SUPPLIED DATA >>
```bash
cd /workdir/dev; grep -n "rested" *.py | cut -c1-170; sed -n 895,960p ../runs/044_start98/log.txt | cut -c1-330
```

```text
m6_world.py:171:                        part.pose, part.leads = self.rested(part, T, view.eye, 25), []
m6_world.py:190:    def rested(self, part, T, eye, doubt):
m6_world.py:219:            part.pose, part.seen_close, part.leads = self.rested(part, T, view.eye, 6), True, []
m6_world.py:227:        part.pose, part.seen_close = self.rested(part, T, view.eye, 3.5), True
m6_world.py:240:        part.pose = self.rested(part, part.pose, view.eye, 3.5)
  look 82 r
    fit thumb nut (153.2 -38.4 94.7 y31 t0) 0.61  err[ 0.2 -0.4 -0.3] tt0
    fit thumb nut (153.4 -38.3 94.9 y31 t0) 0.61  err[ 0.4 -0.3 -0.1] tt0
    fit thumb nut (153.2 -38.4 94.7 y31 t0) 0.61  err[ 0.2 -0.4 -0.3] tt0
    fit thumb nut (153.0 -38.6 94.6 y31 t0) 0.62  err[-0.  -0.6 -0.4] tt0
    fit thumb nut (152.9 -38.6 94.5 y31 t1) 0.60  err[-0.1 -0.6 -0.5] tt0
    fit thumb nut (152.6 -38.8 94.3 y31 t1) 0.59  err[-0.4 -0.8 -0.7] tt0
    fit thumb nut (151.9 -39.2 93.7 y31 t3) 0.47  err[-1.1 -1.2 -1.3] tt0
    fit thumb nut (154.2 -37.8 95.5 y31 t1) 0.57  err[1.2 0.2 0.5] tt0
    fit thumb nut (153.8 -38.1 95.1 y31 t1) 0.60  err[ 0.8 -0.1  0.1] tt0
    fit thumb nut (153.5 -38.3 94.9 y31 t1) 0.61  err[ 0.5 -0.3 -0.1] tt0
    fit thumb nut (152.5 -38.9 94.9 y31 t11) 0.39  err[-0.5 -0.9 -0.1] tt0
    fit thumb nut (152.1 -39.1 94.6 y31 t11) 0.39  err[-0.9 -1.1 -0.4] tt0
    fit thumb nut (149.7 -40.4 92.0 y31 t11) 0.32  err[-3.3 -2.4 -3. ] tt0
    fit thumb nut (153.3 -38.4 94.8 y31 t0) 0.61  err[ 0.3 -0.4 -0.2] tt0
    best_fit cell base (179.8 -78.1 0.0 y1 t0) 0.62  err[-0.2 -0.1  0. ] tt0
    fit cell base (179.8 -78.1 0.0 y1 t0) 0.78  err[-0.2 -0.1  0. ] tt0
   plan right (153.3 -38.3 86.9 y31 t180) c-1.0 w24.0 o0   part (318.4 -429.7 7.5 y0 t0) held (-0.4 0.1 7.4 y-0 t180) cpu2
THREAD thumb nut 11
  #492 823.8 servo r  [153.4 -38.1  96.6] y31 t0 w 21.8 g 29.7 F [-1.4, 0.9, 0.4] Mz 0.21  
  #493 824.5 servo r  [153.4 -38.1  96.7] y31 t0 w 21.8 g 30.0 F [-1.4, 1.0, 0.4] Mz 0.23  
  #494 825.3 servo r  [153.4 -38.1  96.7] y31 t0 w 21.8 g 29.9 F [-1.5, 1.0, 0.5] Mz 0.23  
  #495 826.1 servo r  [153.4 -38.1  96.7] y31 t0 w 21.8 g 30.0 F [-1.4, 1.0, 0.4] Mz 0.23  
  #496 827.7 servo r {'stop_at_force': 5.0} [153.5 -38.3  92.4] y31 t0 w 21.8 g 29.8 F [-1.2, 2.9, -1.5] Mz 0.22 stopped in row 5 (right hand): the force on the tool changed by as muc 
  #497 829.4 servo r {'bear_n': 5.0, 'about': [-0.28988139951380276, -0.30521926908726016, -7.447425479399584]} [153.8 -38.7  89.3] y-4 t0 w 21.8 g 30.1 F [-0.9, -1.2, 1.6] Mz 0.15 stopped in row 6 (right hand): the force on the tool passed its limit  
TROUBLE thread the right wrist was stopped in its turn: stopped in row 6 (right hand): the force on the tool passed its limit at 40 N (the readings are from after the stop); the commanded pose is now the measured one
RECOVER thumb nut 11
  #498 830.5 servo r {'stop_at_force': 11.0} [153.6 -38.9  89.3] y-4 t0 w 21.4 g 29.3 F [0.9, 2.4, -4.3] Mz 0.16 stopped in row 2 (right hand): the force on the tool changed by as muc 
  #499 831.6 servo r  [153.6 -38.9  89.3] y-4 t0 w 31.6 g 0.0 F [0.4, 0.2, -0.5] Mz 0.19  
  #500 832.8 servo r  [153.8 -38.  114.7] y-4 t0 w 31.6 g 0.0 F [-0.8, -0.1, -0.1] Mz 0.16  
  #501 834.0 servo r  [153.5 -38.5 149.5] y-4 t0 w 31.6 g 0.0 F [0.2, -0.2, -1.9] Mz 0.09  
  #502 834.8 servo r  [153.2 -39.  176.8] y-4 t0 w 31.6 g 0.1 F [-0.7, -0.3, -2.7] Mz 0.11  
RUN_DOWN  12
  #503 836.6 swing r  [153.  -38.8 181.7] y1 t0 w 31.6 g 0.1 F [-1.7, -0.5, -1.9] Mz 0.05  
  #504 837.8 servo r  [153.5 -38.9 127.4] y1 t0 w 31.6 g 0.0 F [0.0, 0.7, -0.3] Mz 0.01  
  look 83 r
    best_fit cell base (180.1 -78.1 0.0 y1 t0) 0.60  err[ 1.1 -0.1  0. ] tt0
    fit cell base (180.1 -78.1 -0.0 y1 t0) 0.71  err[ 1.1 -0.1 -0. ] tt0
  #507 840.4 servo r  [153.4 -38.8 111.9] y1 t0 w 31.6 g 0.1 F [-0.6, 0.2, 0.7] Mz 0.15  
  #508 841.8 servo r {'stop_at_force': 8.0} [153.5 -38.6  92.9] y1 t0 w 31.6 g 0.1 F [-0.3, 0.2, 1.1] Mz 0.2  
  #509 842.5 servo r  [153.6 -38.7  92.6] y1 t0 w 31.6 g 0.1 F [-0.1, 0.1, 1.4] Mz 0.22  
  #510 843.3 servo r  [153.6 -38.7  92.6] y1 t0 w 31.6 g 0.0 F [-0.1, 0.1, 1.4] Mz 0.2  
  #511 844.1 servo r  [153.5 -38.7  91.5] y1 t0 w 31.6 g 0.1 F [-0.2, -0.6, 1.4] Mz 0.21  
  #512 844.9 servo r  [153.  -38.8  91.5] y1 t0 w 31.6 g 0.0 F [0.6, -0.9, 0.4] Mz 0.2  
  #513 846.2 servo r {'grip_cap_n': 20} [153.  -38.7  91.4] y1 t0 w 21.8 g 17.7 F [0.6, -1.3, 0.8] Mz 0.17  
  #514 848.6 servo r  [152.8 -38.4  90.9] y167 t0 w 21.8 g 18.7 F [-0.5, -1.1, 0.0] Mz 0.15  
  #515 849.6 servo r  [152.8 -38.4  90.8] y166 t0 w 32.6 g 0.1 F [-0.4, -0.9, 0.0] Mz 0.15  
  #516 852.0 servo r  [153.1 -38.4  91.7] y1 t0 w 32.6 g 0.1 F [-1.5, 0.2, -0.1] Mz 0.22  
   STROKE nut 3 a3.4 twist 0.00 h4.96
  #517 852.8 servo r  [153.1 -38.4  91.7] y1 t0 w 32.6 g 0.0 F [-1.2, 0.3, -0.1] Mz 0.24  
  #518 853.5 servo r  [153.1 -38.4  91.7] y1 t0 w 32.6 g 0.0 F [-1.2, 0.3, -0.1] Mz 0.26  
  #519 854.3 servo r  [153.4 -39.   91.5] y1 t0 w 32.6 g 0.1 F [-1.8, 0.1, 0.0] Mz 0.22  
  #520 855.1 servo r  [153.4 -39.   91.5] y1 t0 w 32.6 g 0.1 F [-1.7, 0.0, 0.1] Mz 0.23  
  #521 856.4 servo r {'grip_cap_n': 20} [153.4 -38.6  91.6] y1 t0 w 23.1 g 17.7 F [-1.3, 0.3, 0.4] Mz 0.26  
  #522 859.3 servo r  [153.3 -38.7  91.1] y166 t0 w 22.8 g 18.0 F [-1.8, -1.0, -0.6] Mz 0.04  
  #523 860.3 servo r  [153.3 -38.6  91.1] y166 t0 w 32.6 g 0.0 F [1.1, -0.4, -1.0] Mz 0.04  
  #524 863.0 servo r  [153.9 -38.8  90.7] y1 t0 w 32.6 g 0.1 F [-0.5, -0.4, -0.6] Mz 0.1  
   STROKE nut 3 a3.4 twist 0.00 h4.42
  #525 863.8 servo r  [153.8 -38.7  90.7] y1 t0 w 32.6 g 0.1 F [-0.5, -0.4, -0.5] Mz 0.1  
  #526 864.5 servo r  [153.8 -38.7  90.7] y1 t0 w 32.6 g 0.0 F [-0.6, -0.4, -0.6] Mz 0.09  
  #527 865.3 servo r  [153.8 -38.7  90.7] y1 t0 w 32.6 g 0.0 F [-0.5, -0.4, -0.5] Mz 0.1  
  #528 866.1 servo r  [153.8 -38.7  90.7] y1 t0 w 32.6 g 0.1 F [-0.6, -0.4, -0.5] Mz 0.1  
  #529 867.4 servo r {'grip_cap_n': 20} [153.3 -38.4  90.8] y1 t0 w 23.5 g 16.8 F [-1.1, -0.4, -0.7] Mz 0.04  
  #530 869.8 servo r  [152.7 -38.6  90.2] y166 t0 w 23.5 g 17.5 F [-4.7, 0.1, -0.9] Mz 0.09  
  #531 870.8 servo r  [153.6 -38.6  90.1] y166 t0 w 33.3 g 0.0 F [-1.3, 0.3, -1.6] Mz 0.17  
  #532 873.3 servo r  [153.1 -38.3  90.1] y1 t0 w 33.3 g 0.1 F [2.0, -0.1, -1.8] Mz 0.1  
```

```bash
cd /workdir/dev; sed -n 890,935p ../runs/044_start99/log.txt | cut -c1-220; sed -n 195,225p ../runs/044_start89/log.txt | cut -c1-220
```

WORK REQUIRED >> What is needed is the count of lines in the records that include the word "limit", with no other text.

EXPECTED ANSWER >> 2